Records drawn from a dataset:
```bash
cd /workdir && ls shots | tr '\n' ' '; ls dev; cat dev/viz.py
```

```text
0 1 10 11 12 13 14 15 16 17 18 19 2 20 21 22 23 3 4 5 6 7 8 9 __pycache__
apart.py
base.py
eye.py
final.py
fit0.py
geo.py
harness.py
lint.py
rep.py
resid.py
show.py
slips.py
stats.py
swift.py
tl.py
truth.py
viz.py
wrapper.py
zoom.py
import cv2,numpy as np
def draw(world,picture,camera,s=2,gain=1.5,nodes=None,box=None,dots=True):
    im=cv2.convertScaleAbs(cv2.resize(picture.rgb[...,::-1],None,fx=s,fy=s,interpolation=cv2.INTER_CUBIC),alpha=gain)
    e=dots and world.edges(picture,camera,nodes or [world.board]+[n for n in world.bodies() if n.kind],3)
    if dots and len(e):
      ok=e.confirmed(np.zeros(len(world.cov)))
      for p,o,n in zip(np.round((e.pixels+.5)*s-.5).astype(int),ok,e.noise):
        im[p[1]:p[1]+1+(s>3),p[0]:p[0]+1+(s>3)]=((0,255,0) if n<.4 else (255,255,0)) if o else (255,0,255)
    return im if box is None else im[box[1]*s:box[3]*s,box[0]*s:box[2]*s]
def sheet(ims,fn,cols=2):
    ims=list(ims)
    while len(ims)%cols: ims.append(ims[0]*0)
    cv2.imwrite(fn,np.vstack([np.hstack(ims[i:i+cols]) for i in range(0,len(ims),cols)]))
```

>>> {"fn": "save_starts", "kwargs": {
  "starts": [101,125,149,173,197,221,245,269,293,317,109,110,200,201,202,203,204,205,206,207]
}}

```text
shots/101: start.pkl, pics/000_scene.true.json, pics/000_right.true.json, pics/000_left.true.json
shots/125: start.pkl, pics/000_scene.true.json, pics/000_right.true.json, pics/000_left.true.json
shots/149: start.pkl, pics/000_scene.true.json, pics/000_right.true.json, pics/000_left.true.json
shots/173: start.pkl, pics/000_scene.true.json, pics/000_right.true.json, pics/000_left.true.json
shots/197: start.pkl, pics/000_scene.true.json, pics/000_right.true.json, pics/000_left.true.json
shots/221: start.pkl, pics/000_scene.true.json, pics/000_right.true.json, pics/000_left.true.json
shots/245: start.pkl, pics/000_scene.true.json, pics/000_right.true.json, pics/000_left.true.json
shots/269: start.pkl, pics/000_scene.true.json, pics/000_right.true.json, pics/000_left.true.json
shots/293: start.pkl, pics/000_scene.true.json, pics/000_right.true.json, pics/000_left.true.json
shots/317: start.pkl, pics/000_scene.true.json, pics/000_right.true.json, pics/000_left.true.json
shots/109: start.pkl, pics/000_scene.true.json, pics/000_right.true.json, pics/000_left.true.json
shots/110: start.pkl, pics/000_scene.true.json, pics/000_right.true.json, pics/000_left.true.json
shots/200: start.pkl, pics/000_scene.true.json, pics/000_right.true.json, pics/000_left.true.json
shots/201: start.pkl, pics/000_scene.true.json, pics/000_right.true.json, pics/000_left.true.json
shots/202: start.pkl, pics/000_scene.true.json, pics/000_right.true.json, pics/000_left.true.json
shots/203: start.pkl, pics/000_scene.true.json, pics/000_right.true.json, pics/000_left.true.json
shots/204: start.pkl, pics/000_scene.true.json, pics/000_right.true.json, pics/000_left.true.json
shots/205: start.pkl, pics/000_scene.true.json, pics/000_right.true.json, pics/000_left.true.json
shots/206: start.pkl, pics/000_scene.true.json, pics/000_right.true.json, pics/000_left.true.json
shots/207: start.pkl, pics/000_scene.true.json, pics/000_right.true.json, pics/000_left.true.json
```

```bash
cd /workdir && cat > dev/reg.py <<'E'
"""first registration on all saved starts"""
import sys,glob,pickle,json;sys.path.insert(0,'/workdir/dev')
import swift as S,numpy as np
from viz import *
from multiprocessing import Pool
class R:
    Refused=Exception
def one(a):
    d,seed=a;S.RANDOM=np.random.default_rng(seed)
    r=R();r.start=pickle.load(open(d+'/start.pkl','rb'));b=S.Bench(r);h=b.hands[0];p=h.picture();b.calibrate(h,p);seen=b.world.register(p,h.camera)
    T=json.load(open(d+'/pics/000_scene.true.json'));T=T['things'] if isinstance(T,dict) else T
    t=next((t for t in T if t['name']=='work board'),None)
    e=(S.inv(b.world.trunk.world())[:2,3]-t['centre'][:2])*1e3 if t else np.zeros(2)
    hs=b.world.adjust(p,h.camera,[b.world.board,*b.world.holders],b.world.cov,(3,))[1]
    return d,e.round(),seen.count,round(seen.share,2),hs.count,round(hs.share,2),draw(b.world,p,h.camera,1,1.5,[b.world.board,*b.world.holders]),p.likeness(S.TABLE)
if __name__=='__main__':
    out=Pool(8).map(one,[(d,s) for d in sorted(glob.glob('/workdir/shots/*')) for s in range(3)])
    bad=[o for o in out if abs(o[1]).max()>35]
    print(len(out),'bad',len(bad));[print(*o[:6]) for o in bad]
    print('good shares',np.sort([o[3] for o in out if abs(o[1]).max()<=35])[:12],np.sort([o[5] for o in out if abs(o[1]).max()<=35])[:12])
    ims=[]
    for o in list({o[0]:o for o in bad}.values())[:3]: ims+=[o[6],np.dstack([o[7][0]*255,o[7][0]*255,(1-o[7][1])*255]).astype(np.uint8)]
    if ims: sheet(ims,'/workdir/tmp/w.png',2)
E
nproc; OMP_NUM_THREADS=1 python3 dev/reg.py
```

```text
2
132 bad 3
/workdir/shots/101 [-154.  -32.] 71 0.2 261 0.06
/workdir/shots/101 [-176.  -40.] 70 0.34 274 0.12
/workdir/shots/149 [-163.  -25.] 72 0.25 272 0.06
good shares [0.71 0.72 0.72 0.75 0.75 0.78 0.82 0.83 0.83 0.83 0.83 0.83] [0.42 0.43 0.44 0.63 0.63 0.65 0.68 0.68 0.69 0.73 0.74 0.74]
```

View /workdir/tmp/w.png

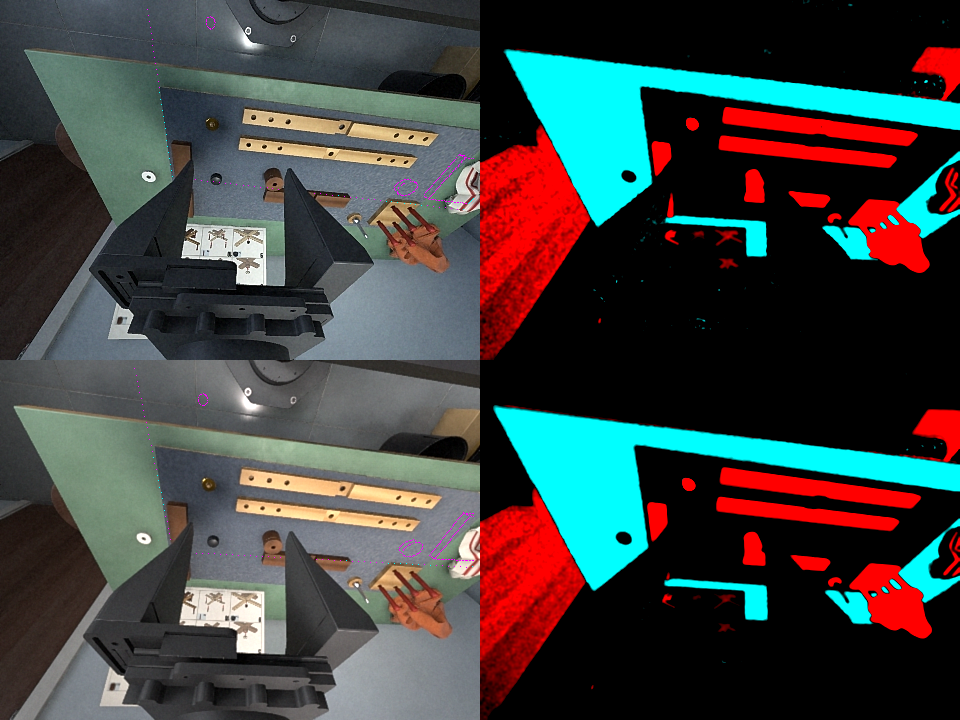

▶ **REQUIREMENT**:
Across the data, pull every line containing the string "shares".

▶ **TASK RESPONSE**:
    print('good shares',np.sort([o[3] for o in out if abs(o[1]).max()<=35])[:12],np.sort([o[5] for o in out if abs(o[1]).max()<=35])[:12])
good shares [0.71 0.72 0.72 0.75 0.75 0.78 0.82 0.83 0.83 0.83 0.83 0.83] [0.42 0.43 0.44 0.63 0.63 0.65 0.68 0.68 0.69 0.73 0.74 0.74]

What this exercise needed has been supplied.